First, a quick reminder for myself: there’s an extremely good guide to regex on Andrew M. Kuchling’s pages.
Secondly, you don’t really *need* regex to parse for hashtags in a tweet – it’s a bit of overkill. The following code will do as well, and was written in 1 minute after searching 15 minutes in regex how to make certain to include hyphens ( – ) and other non-characters if they are put into the hashtag.
The regular expression that I find works quite well for all hashtags that don’t have a hyphen in it:
>>> hashtag = "This is a #hashtag #test-link #a should#not#work" >>> x = re.compile(r'\B#\w+') >>> x.findall(hashtag) ['#hashtag', '#test', '#a']
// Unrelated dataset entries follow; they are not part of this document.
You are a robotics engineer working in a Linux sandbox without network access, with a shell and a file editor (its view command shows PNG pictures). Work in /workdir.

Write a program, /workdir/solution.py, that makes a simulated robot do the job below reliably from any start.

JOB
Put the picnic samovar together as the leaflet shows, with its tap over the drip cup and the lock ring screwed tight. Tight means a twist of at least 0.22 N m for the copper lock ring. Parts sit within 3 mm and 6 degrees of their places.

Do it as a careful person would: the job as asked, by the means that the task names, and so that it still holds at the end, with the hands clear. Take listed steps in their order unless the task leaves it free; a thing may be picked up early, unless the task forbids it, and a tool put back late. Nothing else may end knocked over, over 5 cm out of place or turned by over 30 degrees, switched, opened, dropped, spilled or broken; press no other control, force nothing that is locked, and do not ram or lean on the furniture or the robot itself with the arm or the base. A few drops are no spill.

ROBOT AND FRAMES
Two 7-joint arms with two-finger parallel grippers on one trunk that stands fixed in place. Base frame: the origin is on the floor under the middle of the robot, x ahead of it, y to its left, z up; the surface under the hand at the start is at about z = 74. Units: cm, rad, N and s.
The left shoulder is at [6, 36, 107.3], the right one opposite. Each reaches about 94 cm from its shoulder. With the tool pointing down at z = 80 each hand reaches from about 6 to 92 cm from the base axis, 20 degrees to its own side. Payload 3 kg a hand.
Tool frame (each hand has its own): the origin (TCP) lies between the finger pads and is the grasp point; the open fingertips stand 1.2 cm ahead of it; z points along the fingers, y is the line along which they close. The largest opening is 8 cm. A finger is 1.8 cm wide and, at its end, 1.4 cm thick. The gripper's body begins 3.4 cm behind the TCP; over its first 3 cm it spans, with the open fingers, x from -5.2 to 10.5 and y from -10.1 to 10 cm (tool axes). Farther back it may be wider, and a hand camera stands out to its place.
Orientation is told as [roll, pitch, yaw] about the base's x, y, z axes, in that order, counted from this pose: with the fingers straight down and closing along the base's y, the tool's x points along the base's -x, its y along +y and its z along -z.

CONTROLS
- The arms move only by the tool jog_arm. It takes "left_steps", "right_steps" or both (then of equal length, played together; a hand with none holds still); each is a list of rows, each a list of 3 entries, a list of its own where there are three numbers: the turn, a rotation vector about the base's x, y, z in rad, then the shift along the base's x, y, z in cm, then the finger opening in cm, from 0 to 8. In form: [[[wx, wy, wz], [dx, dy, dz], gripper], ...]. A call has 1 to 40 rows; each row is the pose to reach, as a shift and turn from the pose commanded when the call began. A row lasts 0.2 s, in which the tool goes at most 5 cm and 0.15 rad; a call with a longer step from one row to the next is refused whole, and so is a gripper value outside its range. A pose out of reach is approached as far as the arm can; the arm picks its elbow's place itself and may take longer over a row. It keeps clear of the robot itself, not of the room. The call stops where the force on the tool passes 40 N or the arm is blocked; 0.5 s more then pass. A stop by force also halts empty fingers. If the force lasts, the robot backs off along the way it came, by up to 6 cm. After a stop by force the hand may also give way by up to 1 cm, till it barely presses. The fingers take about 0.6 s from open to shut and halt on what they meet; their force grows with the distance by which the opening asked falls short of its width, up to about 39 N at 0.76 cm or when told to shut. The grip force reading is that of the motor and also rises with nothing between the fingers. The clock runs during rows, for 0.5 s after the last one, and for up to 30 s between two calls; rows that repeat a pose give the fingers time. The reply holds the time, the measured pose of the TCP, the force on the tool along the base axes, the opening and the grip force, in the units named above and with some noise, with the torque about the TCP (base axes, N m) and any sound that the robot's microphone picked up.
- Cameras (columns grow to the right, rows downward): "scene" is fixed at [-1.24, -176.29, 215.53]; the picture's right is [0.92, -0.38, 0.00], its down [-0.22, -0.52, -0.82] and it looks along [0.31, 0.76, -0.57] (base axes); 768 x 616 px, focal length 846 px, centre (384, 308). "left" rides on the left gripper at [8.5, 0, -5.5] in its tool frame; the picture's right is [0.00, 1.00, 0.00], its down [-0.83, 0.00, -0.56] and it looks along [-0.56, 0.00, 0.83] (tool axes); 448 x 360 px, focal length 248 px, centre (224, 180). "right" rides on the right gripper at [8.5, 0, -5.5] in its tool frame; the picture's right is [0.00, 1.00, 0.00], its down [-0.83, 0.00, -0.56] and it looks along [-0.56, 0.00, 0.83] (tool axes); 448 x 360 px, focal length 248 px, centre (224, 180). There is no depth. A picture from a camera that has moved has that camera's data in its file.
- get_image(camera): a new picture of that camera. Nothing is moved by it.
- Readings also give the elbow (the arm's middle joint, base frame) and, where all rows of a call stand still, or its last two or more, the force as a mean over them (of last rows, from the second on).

So the above code correctly finds all words beginning with a hashtage, and not the ones that contain a hashtag inside the word. Note that the hyphen and the word after it is not included.
This is the short code I wrote that does all I want:
>>> hashtag = "This is a #hashtag #test-link #a should#not#work" >>> for word in hashtag.split(): if word[0] == "#": print word #hashtag #test-link #a
In section 6 of the above-mentioned guide, Andrew states that in some cases string methods (like split) are faster than using regex. For simplicity, I’m going to use the latter code.
Update: Grrr – discovered that the tweets I am processing are in html so have href tags around them – which means ofcourse that there are no blanks for me to split words in. After another unsuccessful session with regex and just to continue I’ve used the BeautifulSoup html parsing library to get around that by stripping out all tags and then splitting the sentence up again. Probably not as efficient as immediately using regex, I’ll have to revisit this in the future.